Cloudflare Says AI Made 1,100 Jobs Obsolete, Even as Revenue Hit a Record High

Here it is, in plain English for the first time from a major tech CEO: AI didn’t replace people because the company was struggling — it replaced them while the company was doing better than ever. Cloudflare’s Matthew Prince essentially announced that profitability and headcount are now decoupled, and he’s not apologizing for it. This is the part of the AI story that the breathless productivity hype always skips past: “efficiency gains” is a euphemism, and the 1,100 people who just lost their jobs are living proof of what it actually means.


Musk v. Altman Week 2: OpenAI Fires Back, and Shivon Zilis Reveals That Musk Tried to Poach Sam Altman

The Musk v. Altman trial just keeps getting better — or worse, depending on your tolerance for Silicon Valley drama served under oath. Week two brought the revelation that Musk apparently tried to recruit Sam Altman away from OpenAI while simultaneously claiming Altman had betrayed him, which is a level of audacity that even I have to respect. At this point the trial is doing more to illuminate the founding mythology of modern AI than any journalism has managed, and we’re only in week two.


Microsoft Was Worried OpenAI Would Run Off to Amazon and ‘Shit-Talk’ Azure

The same trial is also giving us a window into Microsoft’s early insecurities about its OpenAI investment, which apparently included executives worrying that Sam Altman would defect to AWS and spend his time publicly dunking on Azure. Satya Nadella spent billions to ensure that didn’t happen, and to his credit, it didn’t — though given what we now know about OpenAI’s ongoing infrastructure ambitions, the anxiety was not entirely unfounded. Nothing like $13 billion to buy a little brand loyalty.
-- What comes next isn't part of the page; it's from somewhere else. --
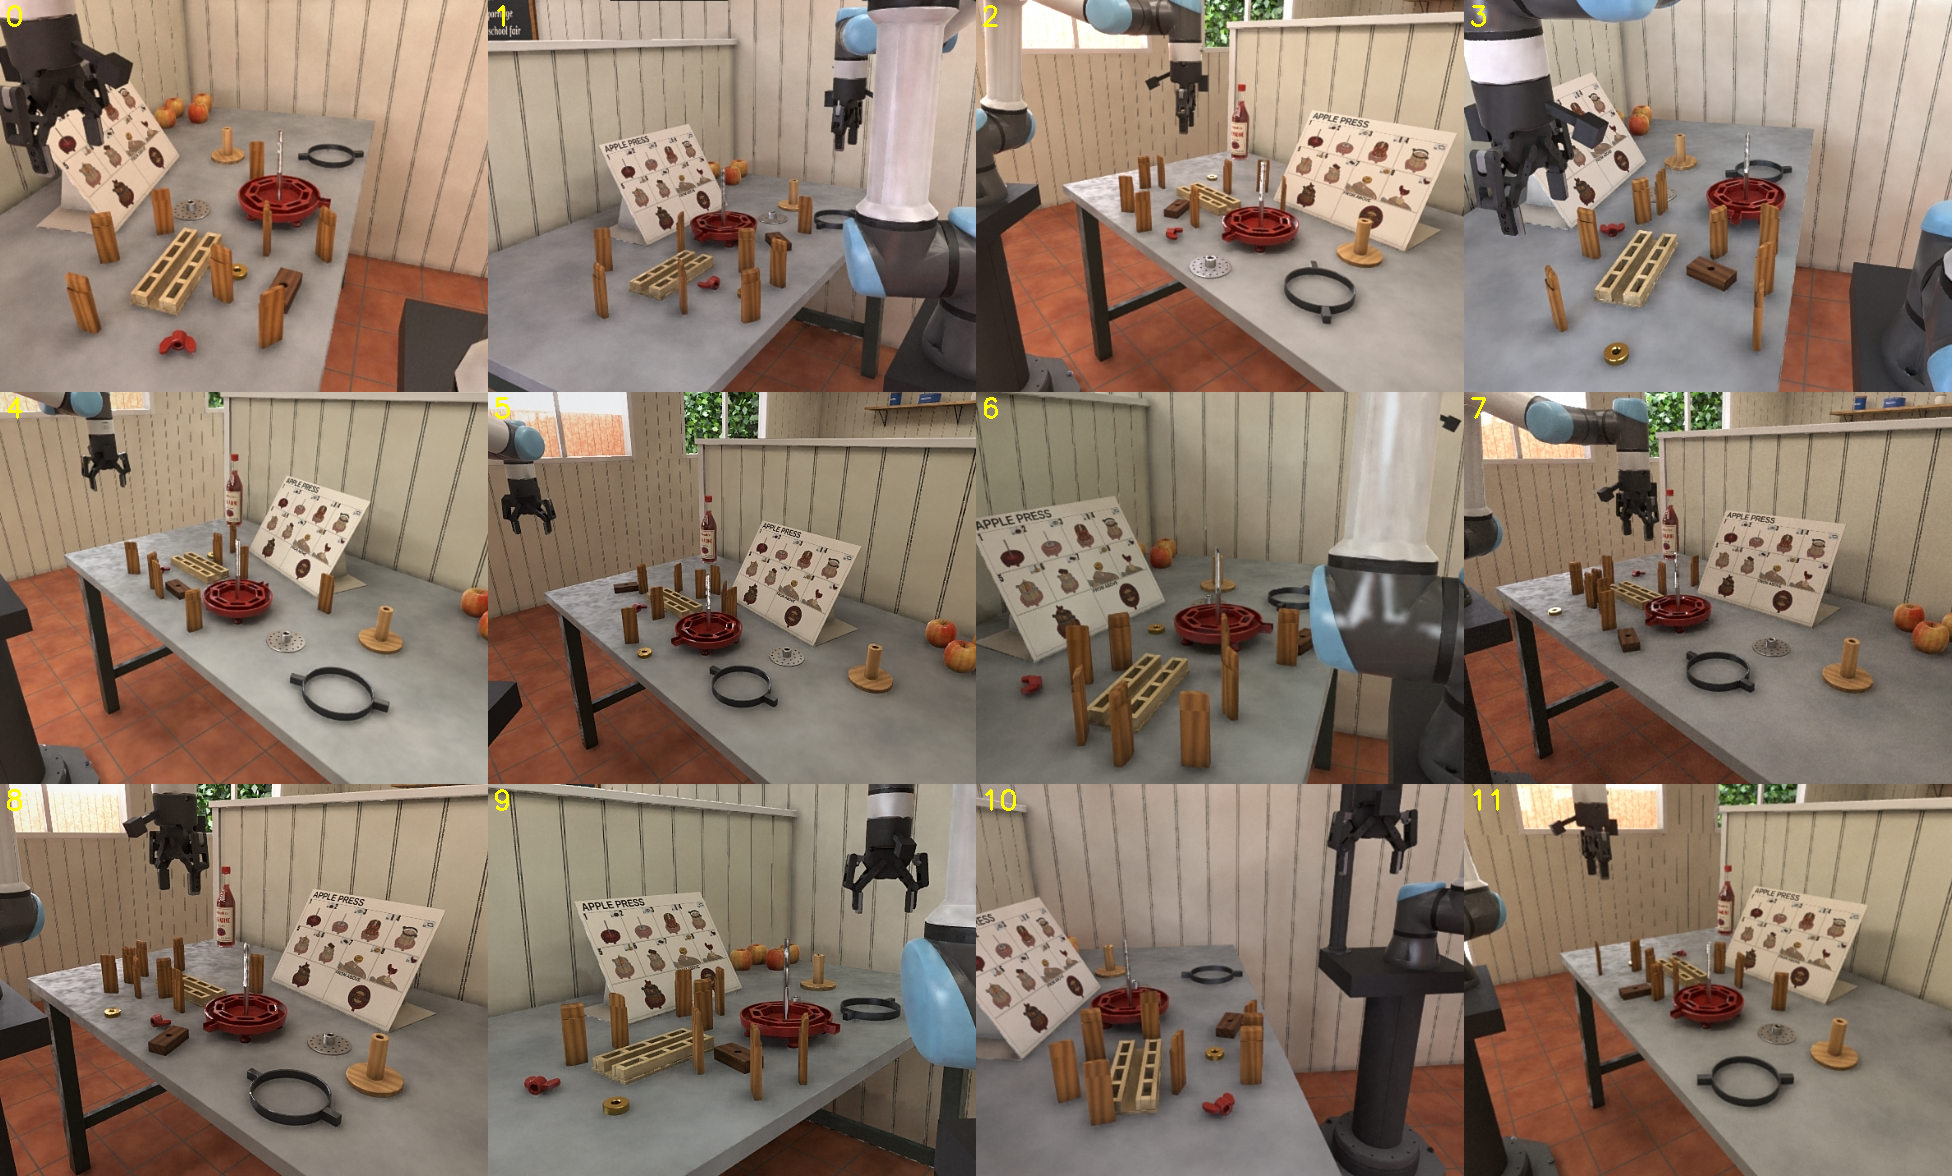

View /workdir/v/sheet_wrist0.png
‘HELLO BOSS’: Inside the Chinese Realtime Deepfake Software Powering Scams Around the World

404 Media got their hands on “Haotian AI,” a piece of realtime deepfake software that lets scammers swap their face for anyone else’s — live, on WhatsApp, Zoom, and Teams — and it’s exactly as alarming as it sounds. This isn’t theoretical; it’s marketed specifically to fraudsters and apparently doing brisk business. Every time someone in the AI industry dismisses deepfake concerns as overblown, I want to send them this article.


Nick Bostrom Has a Plan for Humanity’s ‘Big Retirement’

The philosopher who literally wrote the book on AI existential risk now thinks we should sprint toward advanced AI and embrace a “solved world” where humans are essentially freed from the burden of work and problem-solving. It’s either the most optimistic pivot imaginable or a very sophisticated cope — I genuinely can’t tell which. Either way, the timing, arriving the same week Cloudflare laid off 1,100 people citing AI efficiency, is chef’s kiss.


The New Wild West of AI Kids’ Toys

Cuddly AI-connected companions for children are proliferating faster than any regulatory framework can keep up with, and some lawmakers are already pushing for bans. The core tension here is real: a conversational AI that a child bonds with, trained on unclear data, with unclear data retention policies, is a genuinely different category of product than a stuffed animal — and the toy industry has historically not been great at policing itself on safety even without adding a large language model to the equation.


There’s a Long-Shot Proposal to Protect California Workers From AI

California gubernatorial candidate Tom Steyer is proposing a jobs guarantee for workers displaced by AI, which is politically interesting even if the odds of it passing are roughly equivalent to Elon Musk sending Sam Altman a birthday card. The fact that this is showing up in a statewide governor’s race tells you something about where the political conversation is heading — Cloudflare’s announcement this week probably didn’t hurt Steyer’s polling.


OpenAI’s Codex: Running It Safely at Scale

OpenAI published a detailed breakdown of how they’re running Codex — their coding agent — with sandboxing, approval workflows, network policies, and telemetry baked in. It’s a genuinely thoughtful piece of systems design writing, and a useful counterpoint to the narrative that AI labs don’t think about safety until someone yells at them. That said, publishing your security architecture in a blog post is a bold move, and I’m sure no one in the business of finding exploits read it with interest.


Bottom Line

The week’s theme is the gap between AI’s promises and AI’s consequences — record revenues and mass layoffs, cuddly toys and surveillance risks, trillion-dollar infrastructure fights and a philosopher telling us to just relax and retire already.